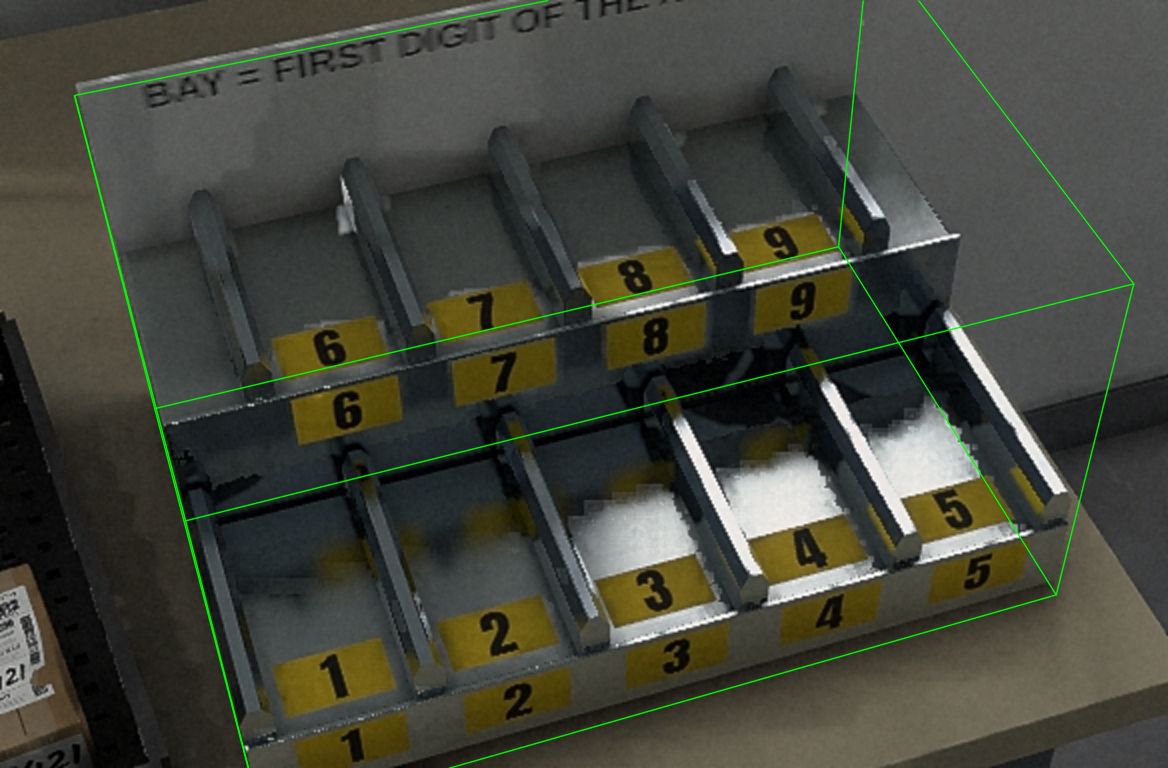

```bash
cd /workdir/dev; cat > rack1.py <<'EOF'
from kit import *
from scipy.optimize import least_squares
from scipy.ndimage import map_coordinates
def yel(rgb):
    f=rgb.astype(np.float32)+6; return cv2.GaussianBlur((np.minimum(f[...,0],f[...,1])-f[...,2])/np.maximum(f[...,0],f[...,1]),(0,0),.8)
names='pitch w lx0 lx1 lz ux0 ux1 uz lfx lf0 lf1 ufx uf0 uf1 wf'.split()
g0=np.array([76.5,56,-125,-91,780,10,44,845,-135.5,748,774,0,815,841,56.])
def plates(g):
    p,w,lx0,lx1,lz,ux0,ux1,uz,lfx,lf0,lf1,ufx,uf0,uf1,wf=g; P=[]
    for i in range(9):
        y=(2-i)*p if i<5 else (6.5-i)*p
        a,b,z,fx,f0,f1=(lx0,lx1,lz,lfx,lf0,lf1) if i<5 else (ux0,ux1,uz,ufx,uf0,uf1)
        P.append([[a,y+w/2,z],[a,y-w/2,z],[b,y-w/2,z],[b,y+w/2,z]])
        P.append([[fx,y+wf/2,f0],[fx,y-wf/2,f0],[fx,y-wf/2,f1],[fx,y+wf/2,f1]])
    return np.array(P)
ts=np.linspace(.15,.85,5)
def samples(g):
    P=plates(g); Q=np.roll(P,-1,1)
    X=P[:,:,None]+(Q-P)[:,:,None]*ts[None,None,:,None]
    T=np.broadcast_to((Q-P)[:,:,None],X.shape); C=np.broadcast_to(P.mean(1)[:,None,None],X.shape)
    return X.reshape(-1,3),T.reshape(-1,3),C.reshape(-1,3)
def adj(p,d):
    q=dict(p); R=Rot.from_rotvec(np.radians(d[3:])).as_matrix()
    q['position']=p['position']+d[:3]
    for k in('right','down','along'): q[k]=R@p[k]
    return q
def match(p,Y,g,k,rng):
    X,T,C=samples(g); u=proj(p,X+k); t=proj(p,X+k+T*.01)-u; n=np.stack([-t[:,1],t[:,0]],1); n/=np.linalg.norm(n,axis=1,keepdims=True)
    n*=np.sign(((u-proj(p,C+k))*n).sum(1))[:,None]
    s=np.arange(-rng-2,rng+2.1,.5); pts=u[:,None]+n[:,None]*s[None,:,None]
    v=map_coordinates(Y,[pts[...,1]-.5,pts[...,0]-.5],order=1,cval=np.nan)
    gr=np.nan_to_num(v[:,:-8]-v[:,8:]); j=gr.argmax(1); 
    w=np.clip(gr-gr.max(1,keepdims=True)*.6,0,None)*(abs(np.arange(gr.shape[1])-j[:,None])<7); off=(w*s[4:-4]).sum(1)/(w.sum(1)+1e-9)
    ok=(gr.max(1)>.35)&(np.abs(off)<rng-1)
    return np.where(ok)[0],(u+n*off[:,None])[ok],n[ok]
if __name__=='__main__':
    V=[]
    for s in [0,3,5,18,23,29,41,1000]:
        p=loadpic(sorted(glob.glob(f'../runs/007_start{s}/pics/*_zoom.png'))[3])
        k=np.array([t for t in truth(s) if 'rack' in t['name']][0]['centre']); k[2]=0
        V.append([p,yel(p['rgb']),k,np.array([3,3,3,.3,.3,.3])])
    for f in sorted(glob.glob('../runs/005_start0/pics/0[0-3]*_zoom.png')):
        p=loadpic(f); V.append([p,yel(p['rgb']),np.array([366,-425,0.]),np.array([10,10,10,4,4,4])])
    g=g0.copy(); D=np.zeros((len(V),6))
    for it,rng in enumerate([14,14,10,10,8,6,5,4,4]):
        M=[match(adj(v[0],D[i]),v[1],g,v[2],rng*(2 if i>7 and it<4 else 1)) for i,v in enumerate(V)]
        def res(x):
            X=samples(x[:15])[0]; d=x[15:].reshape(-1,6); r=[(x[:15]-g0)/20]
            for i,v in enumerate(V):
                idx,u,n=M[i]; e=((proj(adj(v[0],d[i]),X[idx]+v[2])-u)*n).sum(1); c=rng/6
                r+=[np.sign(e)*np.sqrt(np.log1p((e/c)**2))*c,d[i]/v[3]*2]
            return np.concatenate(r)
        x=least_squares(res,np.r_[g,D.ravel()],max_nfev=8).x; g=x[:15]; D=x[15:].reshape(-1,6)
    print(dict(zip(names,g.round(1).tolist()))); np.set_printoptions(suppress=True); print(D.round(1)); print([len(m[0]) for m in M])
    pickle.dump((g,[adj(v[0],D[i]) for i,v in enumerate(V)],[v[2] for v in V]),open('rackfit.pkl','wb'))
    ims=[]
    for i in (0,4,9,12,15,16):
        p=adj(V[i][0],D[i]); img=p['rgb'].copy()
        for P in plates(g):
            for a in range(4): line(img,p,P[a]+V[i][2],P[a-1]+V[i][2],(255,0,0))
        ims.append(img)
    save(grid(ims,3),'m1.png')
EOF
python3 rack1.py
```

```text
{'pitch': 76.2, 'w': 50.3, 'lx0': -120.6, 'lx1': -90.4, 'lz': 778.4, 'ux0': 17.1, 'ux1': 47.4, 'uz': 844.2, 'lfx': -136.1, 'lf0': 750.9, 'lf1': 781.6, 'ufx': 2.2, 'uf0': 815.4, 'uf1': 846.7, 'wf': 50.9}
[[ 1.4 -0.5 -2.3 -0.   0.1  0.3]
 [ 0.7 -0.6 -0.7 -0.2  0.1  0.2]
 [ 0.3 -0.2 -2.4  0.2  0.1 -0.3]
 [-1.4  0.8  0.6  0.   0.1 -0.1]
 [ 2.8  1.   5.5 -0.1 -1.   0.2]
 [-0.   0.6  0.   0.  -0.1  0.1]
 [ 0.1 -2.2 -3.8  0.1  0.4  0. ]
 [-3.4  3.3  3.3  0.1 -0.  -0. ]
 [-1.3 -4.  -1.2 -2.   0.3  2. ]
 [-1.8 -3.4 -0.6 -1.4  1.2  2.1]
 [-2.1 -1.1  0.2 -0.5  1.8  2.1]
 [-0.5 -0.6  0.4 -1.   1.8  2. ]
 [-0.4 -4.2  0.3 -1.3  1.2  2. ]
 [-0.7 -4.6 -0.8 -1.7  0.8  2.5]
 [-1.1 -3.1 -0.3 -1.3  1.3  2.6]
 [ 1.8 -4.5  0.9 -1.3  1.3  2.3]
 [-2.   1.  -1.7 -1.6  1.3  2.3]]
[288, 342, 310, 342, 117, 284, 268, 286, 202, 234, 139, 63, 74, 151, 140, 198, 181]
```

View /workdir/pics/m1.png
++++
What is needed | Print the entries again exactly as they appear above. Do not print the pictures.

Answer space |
```bash
cd /workdir/dev; cat > rack1.py <<'EOF'
from kit import *
from scipy.optimize import least_squares
from scipy.ndimage import map_coordinates
def yel(rgb):
    f=rgb.astype(np.float32)+6; return cv2.GaussianBlur((np.minimum(f[...,0],f[...,1])-f[...,2])/np.maximum(f[...,0],f[...,1]),(0,0),.8)
names='pitch w lx0 lx1 lz ux0 ux1 uz lfx lf0 lf1 ufx uf0 uf1 wf'.split()
g0=np.array([76.5,56,-125,-91,780,10,44,845,-135.5,748,774,0,815,841,56.])
def plates(g):
    p,w,lx0,lx1,lz,ux0,ux1,uz,lfx,lf0,lf1,ufx,uf0,uf1,wf=g; P=[]
    for i in range(9):
        y=(2-i)*p if i<5 else (6.5-i)*p
        a,b,z,fx,f0,f1=(lx0,lx1,lz,lfx,lf0,lf1) if i<5 else (ux0,ux1,uz,ufx,uf0,uf1)
        P.append([[a,y+w/2,z],[a,y-w/2,z],[b,y-w/2,z],[b,y+w/2,z]])
        P.append([[fx,y+wf/2,f0],[fx,y-wf/2,f0],[fx,y-wf/2,f1],[fx,y+wf/2,f1]])
    return np.array(P)
ts=np.linspace(.15,.85,5)
def samples(g):
    P=plates(g); Q=np.roll(P,-1,1)
    X=P[:,:,None]+(Q-P)[:,:,None]*ts[None,None,:,None]
    T=np.broadcast_to((Q-P)[:,:,None],X.shape); C=np.broadcast_to(P.mean(1)[:,None,None],X.shape)
    return X.reshape(-1,3),T.reshape(-1,3),C.reshape(-1,3)
def adj(p,d):
    q=dict(p); R=Rot.from_rotvec(np.radians(d[3:])).as_matrix()
    q['position']=p['position']+d[:3]
    for k in('right','down','along'): q[k]=R@p[k]
    return q
def match(p,Y,g,k,rng):
    X,T,C=samples(g); u=proj(p,X+k); t=proj(p,X+k+T*.01)-u; n=np.stack([-t[:,1],t[:,0]],1); n/=np.linalg.norm(n,axis=1,keepdims=True)
    n*=np.sign(((u-proj(p,C+k))*n).sum(1))[:,None]
    s=np.arange(-rng-2,rng+2.1,.5); pts=u[:,None]+n[:,None]*s[None,:,None]
    v=map_coordinates(Y,[pts[...,1]-.5,pts[...,0]-.5],order=1,cval=np.nan)
    gr=np.nan_to_num(v[:,:-8]-v[:,8:]); j=gr.argmax(1); 
    w=np.clip(gr-gr.max(1,keepdims=True)*.6,0,None)*(abs(np.arange(gr.shape[1])-j[:,None])<7); off=(w*s[4:-4]).sum(1)/(w.sum(1)+1e-9)
    ok=(gr.max(1)>.35)&(np.abs(off)<rng-1)
    return np.where(ok)[0],(u+n*off[:,None])[ok],n[ok]
if __name__=='__main__':
    V=[]
    for s in [0,3,5,18,23,29,41,1000]:
        p=loadpic(sorted(glob.glob(f'../runs/007_start{s}/pics/*_zoom.png'))[3])
        k=np.array([t for t in truth(s) if 'rack' in t['name']][0]['centre']); k[2]=0
        V.append([p,yel(p['rgb']),k,np.array([3,3,3,.3,.3,.3])])
    for f in sorted(glob.glob('../runs/005_start0/pics/0[0-3]*_zoom.png')):
        p=loadpic(f); V.append([p,yel(p['rgb']),np.array([366,-425,0.]),np.array([10,10,10,4,4,4])])
    g=g0.copy(); D=np.zeros((len(V),6))
    for it,rng in enumerate([14,14,10,10,8,6,5,4,4]):
        M=[match(adj(v[0],D[i]),v[1],g,v[2],rng*(2 if i>7 and it<4 else 1)) for i,v in enumerate(V)]
        def res(x):
            X=samples(x[:15])[0]; d=x[15:].reshape(-1,6); r=[(x[:15]-g0)/20]
            for i,v in enumerate(V):
                idx,u,n=M[i]; e=((proj(adj(v[0],d[i]),X[idx]+v[2])-u)*n).sum(1); c=rng/6
                r+=[np.sign(e)*np.sqrt(np.log1p((e/c)**2))*c,d[i]/v[3]*2]
            return np.concatenate(r)
        x=least_squares(res,np.r_[g,D.ravel()],max_nfev=8).x; g=x[:15]; D=x[15:].reshape(-1,6)
    print(dict(zip(names,g.round(1).tolist()))); np.set_printoptions(suppress=True); print(D.round(1)); print([len(m[0]) for m in M])
    pickle.dump((g,[adj(v[0],D[i]) for i,v in enumerate(V)],[v[2] for v in V]),open('rackfit.pkl','wb'))
    ims=[]
    for i in (0,4,9,12,15,16):
        p=adj(V[i][0],D[i]); img=p['rgb'].copy()
        for P in plates(g):
            for a in range(4): line(img,p,P[a]+V[i][2],P[a-1]+V[i][2],(255,0,0))
        ims.append(img)
    save(grid(ims,3),'m1.png')
EOF
python3 rack1.py
```

```text
{'pitch': 76.2, 'w': 50.3, 'lx0': -120.6, 'lx1': -90.4, 'lz': 778.4, 'ux0': 17.1, 'ux1': 47.4, 'uz': 844.2, 'lfx': -136.1, 'lf0': 750.9, 'lf1': 781.6, 'ufx': 2.2, 'uf0': 815.4, 'uf1': 846.7, 'wf': 50.9}
[[ 1.4 -0.5 -2.3 -0.   0.1  0.3]
 [ 0.7 -0.6 -0.7 -0.2  0.1  0.2]
 [ 0.3 -0.2 -2.4  0.2  0.1 -0.3]
 [-1.4  0.8  0.6  0.   0.1 -0.1]
 [ 2.8  1.   5.5 -0.1 -1.   0.2]
 [-0.   0.6  0.   0.  -0.1  0.1]
 [ 0.1 -2.2 -3.8  0.1  0.4  0. ]
 [-3.4  3.3  3.3  0.1 -0.  -0. ]
 [-1.3 -4.  -1.2 -2.   0.3  2. ]
 [-1.8 -3.4 -0.6 -1.4  1.2  2.1]
 [-2.1 -1.1  0.2 -0.5  1.8  2.1]
 [-0.5 -0.6  0.4 -1.   1.8  2. ]
 [-0.4 -4.2  0.3 -1.3  1.2  2. ]
 [-0.7 -4.6 -0.8 -1.7  0.8  2.5]
 [-1.1 -3.1 -0.3 -1.3  1.3  2.6]
 [ 1.8 -4.5  0.9 -1.3  1.3  2.3]
 [-2.   1.  -1.7 -1.6  1.3  2.3]]
[288, 342, 310, 342, 117, 284, 268, 286, 202, 234, 139, 63, 74, 151, 140, 198, 181]
```

View /workdir/pics/m1.png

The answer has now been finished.